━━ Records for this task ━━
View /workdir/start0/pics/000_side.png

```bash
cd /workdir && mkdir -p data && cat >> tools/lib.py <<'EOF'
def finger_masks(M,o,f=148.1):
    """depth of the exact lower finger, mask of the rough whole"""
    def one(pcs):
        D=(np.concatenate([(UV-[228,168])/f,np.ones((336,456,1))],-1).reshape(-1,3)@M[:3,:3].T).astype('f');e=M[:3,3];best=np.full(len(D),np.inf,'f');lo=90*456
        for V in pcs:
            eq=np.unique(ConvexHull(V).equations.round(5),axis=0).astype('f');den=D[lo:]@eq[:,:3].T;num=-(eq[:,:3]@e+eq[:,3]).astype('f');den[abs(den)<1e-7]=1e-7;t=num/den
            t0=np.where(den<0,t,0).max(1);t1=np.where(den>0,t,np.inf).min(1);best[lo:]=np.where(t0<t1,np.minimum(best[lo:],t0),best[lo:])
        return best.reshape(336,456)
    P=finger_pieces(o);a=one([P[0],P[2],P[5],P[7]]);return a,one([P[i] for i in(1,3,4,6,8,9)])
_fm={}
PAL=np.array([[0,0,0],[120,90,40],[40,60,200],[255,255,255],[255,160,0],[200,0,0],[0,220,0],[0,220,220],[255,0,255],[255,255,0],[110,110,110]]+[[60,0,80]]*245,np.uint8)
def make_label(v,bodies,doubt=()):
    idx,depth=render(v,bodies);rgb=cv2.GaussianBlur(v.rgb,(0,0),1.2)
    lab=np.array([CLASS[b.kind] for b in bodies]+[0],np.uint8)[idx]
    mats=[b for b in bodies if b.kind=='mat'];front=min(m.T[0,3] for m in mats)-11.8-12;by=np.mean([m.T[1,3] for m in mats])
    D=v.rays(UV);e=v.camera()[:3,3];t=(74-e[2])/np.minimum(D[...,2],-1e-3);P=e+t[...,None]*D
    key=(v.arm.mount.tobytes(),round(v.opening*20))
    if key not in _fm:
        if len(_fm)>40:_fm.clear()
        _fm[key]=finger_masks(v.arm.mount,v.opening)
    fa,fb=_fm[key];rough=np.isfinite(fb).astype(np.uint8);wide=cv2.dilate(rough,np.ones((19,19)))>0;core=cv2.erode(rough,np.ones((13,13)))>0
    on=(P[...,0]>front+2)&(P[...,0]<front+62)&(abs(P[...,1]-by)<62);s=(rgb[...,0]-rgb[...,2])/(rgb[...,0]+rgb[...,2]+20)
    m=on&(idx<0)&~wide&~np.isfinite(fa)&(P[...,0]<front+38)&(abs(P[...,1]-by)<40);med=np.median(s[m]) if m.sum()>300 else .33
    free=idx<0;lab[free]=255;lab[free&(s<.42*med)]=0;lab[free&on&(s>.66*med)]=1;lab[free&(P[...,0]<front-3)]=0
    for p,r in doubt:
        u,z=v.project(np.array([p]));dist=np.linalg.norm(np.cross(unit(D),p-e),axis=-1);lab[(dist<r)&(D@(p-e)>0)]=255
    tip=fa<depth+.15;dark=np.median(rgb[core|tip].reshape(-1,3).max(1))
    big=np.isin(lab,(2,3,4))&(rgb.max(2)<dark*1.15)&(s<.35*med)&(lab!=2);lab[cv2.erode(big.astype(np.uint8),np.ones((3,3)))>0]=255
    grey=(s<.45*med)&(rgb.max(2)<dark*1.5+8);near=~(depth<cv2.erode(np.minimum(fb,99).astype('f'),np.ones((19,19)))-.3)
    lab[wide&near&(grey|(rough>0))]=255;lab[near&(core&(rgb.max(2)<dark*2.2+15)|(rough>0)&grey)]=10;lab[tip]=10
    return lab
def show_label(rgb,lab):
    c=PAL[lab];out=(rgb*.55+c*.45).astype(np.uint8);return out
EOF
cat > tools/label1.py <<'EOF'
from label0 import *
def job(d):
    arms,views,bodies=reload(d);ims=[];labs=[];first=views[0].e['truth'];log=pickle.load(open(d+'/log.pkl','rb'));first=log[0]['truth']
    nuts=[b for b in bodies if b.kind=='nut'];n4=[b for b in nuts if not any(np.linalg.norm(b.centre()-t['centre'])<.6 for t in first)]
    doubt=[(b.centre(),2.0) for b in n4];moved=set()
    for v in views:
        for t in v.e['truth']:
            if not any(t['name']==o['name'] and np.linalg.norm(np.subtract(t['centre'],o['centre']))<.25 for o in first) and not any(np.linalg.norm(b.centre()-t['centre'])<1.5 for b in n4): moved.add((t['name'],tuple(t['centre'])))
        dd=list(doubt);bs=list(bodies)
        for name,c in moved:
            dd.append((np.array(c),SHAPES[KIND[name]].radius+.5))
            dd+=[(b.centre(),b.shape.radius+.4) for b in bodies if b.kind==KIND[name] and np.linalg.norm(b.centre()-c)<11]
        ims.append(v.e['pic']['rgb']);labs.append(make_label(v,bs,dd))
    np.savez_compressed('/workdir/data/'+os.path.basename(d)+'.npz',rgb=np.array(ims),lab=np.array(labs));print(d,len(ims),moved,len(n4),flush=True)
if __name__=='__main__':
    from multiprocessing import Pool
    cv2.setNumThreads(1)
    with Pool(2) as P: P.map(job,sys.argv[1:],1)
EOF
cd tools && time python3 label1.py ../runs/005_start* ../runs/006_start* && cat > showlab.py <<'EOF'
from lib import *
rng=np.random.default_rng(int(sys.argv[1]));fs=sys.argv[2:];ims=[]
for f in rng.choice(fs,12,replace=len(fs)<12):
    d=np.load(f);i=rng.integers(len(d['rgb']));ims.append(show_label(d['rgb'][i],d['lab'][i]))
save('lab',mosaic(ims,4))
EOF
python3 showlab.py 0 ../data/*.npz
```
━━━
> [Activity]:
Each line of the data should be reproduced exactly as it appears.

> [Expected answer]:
View /workdir/start0/pics/000_side.png

```bash
cd /workdir && mkdir -p data && cat >> tools/lib.py <<'EOF'
def finger_masks(M,o,f=148.1):
    """depth of the exact lower finger, mask of the rough whole"""
    def one(pcs):
        D=(np.concatenate([(UV-[228,168])/f,np.ones((336,456,1))],-1).reshape(-1,3)@M[:3,:3].T).astype('f');e=M[:3,3];best=np.full(len(D),np.inf,'f');lo=90*456
        for V in pcs:
            eq=np.unique(ConvexHull(V).equations.round(5),axis=0).astype('f');den=D[lo:]@eq[:,:3].T;num=-(eq[:,:3]@e+eq[:,3]).astype('f');den[abs(den)<1e-7]=1e-7;t=num/den
            t0=np.where(den<0,t,0).max(1);t1=np.where(den>0,t,np.inf).min(1);best[lo:]=np.where(t0<t1,np.minimum(best[lo:],t0),best[lo:])
        return best.reshape(336,456)
    P=finger_pieces(o);a=one([P[0],P[2],P[5],P[7]]);return a,one([P[i] for i in(1,3,4,6,8,9)])
_fm={}
PAL=np.array([[0,0,0],[120,90,40],[40,60,200],[255,255,255],[255,160,0],[200,0,0],[0,220,0],[0,220,220],[255,0,255],[255,255,0],[110,110,110]]+[[60,0,80]]*245,np.uint8)
def make_label(v,bodies,doubt=()):
    idx,depth=render(v,bodies);rgb=cv2.GaussianBlur(v.rgb,(0,0),1.2)
    lab=np.array([CLASS[b.kind] for b in bodies]+[0],np.uint8)[idx]
    mats=[b for b in bodies if b.kind=='mat'];front=min(m.T[0,3] for m in mats)-11.8-12;by=np.mean([m.T[1,3] for m in mats])
    D=v.rays(UV);e=v.camera()[:3,3];t=(74-e[2])/np.minimum(D[...,2],-1e-3);P=e+t[...,None]*D
    key=(v.arm.mount.tobytes(),round(v.opening*20))
    if key not in _fm:
        if len(_fm)>40:_fm.clear()
        _fm[key]=finger_masks(v.arm.mount,v.opening)
    fa,fb=_fm[key];rough=np.isfinite(fb).astype(np.uint8);wide=cv2.dilate(rough,np.ones((19,19)))>0;core=cv2.erode(rough,np.ones((13,13)))>0
    on=(P[...,0]>front+2)&(P[...,0]<front+62)&(abs(P[...,1]-by)<62);s=(rgb[...,0]-rgb[...,2])/(rgb[...,0]+rgb[...,2]+20)
    m=on&(idx<0)&~wide&~np.isfinite(fa)&(P[...,0]<front+38)&(abs(P[...,1]-by)<40);med=np.median(s[m]) if m.sum()>300 else .33
    free=idx<0;lab[free]=255;lab[free&(s<.42*med)]=0;lab[free&on&(s>.66*med)]=1;lab[free&(P[...,0]<front-3)]=0
    for p,r in doubt:
        u,z=v.project(np.array([p]));dist=np.linalg.norm(np.cross(unit(D),p-e),axis=-1);lab[(dist<r)&(D@(p-e)>0)]=255
    tip=fa<depth+.15;dark=np.median(rgb[core|tip].reshape(-1,3).max(1))
    big=np.isin(lab,(2,3,4))&(rgb.max(2)<dark*1.15)&(s<.35*med)&(lab!=2);lab[cv2.erode(big.astype(np.uint8),np.ones((3,3)))>0]=255
    grey=(s<.45*med)&(rgb.max(2)<dark*1.5+8);near=~(depth<cv2.erode(np.minimum(fb,99).astype('f'),np.ones((19,19)))-.3)
    lab[wide&near&(grey|(rough>0))]=255;lab[near&(core&(rgb.max(2)<dark*2.2+15)|(rough>0)&grey)]=10;lab[tip]=10
    return lab
def show_label(rgb,lab):
    c=PAL[lab];out=(rgb*.55+c*.45).astype(np.uint8);return out
EOF
cat > tools/label1.py <<'EOF'
from label0 import *
def job(d):
    arms,views,bodies=reload(d);ims=[];labs=[];first=views[0].e['truth'];log=pickle.load(open(d+'/log.pkl','rb'));first=log[0]['truth']
    nuts=[b for b in bodies if b.kind=='nut'];n4=[b for b in nuts if not any(np.linalg.norm(b.centre()-t['centre'])<.6 for t in first)]
    doubt=[(b.centre(),2.0) for b in n4];moved=set()
    for v in views:
        for t in v.e['truth']:
            if not any(t['name']==o['name'] and np.linalg.norm(np.subtract(t['centre'],o['centre']))<.25 for o in first) and not any(np.linalg.norm(b.centre()-t['centre'])<1.5 for b in n4): moved.add((t['name'],tuple(t['centre'])))
        dd=list(doubt);bs=list(bodies)
        for name,c in moved:
            dd.append((np.array(c),SHAPES[KIND[name]].radius+.5))
            dd+=[(b.centre(),b.shape.radius+.4) for b in bodies if b.kind==KIND[name] and np.linalg.norm(b.centre()-c)<11]
        ims.append(v.e['pic']['rgb']);labs.append(make_label(v,bs,dd))
    np.savez_compressed('/workdir/data/'+os.path.basename(d)+'.npz',rgb=np.array(ims),lab=np.array(labs));print(d,len(ims),moved,len(n4),flush=True)
if __name__=='__main__':
    from multiprocessing import Pool
    cv2.setNumThreads(1)
    with Pool(2) as P: P.map(job,sys.argv[1:],1)
EOF
cd tools && time python3 label1.py ../runs/005_start* ../runs/006_start* && cat > showlab.py <<'EOF'
from lib import *
rng=np.random.default_rng(int(sys.argv[1]));fs=sys.argv[2:];ims=[]
for f in rng.choice(fs,12,replace=len(fs)<12):
    d=np.load(f);i=rng.integers(len(d['rgb']));ims.append(show_label(d['rgb'][i],d['lab'][i]))
save('lab',mosaic(ims,4))
EOF
python3 showlab.py 0 ../data/*.npz
```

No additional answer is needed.